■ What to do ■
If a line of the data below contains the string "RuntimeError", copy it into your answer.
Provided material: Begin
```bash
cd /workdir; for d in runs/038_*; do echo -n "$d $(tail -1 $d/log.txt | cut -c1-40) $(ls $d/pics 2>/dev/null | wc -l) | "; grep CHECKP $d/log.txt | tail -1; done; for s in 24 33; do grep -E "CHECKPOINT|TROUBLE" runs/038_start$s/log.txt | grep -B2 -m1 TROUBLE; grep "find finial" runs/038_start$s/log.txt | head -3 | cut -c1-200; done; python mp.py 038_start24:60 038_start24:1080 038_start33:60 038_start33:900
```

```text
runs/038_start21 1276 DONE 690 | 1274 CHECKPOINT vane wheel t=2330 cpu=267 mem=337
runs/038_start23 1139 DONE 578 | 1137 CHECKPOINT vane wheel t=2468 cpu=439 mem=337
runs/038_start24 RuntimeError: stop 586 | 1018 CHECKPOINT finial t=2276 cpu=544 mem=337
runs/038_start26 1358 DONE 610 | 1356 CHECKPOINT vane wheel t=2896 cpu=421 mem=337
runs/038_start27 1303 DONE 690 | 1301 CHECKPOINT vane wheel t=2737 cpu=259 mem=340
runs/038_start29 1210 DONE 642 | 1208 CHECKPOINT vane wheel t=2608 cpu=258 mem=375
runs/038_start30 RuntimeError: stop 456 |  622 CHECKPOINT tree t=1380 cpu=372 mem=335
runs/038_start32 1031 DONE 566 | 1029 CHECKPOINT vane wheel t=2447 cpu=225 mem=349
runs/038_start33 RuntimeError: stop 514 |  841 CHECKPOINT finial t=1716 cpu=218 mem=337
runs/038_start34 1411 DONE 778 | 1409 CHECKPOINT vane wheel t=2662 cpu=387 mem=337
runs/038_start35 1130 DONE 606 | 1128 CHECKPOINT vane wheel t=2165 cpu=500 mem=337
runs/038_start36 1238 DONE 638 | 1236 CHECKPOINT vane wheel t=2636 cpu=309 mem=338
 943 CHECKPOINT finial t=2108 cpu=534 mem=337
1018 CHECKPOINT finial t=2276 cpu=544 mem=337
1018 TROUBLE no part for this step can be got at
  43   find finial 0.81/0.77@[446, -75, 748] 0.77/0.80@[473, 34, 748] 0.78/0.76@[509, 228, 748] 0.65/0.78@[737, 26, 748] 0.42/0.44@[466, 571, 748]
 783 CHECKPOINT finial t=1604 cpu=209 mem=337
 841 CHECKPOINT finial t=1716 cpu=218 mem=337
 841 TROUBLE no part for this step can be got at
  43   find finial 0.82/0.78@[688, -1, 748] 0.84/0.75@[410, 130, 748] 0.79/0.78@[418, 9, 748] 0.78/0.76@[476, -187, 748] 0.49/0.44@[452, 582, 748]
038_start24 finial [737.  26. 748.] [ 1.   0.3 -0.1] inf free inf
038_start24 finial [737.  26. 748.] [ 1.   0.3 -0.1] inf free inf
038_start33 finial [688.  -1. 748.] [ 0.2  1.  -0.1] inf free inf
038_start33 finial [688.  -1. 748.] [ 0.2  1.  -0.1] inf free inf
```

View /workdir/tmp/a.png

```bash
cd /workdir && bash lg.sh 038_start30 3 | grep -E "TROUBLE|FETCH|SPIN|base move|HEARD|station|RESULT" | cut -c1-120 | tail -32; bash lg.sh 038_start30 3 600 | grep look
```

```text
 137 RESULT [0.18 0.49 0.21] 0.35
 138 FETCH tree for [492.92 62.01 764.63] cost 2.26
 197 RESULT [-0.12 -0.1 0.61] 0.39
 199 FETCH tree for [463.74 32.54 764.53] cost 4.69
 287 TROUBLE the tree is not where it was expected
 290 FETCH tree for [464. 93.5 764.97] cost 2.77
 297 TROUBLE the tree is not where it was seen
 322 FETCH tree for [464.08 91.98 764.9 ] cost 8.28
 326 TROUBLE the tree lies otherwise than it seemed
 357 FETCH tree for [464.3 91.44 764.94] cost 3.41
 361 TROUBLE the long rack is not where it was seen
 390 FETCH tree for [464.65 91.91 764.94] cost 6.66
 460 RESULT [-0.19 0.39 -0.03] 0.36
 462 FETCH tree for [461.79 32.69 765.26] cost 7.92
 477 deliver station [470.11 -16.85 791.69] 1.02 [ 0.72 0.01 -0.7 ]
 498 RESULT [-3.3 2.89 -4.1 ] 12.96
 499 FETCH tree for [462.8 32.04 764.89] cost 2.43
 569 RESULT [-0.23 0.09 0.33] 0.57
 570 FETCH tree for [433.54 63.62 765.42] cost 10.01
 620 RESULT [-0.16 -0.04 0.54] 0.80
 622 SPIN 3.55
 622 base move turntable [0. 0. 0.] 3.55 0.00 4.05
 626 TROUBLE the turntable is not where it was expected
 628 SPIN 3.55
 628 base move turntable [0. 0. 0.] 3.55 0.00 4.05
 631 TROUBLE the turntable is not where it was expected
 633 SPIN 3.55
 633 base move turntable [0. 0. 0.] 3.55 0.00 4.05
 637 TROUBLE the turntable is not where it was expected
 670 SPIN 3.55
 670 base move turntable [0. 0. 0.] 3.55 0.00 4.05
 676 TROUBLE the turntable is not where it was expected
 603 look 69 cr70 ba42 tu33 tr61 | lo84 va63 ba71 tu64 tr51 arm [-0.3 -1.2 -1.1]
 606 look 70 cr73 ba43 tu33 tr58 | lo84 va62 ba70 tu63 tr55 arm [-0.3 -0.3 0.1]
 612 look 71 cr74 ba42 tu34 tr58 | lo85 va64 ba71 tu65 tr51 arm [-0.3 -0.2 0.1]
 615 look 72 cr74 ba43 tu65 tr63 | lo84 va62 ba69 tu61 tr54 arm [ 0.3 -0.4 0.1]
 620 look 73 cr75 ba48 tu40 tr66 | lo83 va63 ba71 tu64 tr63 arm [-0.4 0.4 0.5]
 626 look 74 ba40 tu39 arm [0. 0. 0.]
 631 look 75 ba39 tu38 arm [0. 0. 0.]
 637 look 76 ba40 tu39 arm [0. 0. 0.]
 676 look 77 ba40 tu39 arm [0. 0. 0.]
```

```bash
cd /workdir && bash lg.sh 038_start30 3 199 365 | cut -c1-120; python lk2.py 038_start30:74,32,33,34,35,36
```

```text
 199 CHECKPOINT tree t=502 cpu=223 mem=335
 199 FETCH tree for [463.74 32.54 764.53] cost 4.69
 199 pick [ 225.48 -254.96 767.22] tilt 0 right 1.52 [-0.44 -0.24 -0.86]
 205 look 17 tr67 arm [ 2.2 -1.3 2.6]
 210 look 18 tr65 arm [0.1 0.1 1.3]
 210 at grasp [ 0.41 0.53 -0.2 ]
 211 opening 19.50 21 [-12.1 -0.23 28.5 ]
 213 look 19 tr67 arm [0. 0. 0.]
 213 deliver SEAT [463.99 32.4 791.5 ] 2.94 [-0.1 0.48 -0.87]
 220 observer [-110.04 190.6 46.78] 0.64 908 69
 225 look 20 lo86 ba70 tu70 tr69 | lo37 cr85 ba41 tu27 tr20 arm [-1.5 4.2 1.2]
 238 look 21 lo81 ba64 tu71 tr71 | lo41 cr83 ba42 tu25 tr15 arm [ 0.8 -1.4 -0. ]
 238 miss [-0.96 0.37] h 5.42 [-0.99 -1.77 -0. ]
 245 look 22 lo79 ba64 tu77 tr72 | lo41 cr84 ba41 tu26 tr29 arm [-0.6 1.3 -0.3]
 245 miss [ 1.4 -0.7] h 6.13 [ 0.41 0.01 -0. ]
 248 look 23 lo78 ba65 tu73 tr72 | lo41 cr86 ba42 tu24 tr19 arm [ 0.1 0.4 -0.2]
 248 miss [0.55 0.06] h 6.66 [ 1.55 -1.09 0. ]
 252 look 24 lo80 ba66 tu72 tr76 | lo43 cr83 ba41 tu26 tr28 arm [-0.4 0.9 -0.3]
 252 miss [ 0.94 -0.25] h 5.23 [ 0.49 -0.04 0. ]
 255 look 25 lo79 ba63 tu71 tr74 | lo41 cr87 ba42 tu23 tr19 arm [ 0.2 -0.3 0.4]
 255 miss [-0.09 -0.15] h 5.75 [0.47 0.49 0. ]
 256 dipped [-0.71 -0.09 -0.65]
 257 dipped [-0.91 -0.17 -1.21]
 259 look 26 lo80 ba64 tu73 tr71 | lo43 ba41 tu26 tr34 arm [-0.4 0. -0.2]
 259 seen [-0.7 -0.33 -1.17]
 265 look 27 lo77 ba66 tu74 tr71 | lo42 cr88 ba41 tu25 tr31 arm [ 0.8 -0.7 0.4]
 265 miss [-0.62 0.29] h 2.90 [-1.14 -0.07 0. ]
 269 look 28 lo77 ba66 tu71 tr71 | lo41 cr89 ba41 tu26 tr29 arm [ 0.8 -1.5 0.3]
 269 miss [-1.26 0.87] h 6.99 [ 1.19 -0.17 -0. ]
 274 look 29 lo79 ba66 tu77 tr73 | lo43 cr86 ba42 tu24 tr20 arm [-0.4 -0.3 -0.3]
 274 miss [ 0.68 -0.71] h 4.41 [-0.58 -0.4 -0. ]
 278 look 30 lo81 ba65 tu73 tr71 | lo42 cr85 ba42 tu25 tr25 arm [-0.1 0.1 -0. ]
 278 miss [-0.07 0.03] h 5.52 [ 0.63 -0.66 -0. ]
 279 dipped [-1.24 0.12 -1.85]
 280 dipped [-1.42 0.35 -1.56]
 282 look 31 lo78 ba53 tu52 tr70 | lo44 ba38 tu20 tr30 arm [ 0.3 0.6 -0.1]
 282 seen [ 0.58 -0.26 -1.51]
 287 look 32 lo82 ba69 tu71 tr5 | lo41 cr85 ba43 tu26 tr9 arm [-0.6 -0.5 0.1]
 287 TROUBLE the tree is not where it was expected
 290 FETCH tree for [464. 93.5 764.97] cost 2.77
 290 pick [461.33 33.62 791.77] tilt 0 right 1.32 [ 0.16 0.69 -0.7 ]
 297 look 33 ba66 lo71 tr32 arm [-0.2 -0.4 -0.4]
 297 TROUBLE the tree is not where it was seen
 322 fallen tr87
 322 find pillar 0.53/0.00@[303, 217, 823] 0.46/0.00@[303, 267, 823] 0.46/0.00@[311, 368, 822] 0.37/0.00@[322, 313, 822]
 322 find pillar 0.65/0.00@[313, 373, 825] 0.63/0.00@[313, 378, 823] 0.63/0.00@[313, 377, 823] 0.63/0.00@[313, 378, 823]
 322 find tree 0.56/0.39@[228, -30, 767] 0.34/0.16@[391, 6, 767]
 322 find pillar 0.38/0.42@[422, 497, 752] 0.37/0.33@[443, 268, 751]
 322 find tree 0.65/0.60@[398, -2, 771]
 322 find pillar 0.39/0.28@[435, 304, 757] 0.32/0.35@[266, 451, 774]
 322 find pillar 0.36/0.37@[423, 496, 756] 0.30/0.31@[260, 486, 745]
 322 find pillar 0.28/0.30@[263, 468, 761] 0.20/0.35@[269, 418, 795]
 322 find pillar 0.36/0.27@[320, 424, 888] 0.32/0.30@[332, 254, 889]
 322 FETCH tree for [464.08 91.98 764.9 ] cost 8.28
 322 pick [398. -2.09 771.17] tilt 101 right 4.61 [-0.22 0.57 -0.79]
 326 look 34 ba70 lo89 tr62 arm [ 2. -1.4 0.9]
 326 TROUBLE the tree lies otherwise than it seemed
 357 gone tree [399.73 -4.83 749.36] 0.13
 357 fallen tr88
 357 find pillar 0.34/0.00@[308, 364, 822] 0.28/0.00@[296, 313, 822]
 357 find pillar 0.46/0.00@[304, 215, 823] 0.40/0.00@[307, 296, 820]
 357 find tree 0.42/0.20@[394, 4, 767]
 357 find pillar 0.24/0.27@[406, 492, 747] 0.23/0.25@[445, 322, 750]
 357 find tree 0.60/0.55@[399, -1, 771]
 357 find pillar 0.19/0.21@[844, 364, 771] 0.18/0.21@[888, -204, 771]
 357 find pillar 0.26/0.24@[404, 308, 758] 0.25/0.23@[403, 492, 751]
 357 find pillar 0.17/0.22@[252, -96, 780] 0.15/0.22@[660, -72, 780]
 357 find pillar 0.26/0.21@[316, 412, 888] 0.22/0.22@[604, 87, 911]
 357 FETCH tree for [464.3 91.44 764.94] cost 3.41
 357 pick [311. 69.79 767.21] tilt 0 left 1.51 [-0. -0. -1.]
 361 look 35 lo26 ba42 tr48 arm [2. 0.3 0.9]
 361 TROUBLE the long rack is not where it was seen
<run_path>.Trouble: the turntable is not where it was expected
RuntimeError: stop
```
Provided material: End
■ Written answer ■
runs/038_start24 RuntimeError: stop 586 | 1018 CHECKPOINT finial t=2276 cpu=544 mem=337
runs/038_start30 RuntimeError: stop 456 |  622 CHECKPOINT tree t=1380 cpu=372 mem=335
runs/038_start33 RuntimeError: stop 514 |  841 CHECKPOINT finial t=1716 cpu=218 mem=337
RuntimeError: stop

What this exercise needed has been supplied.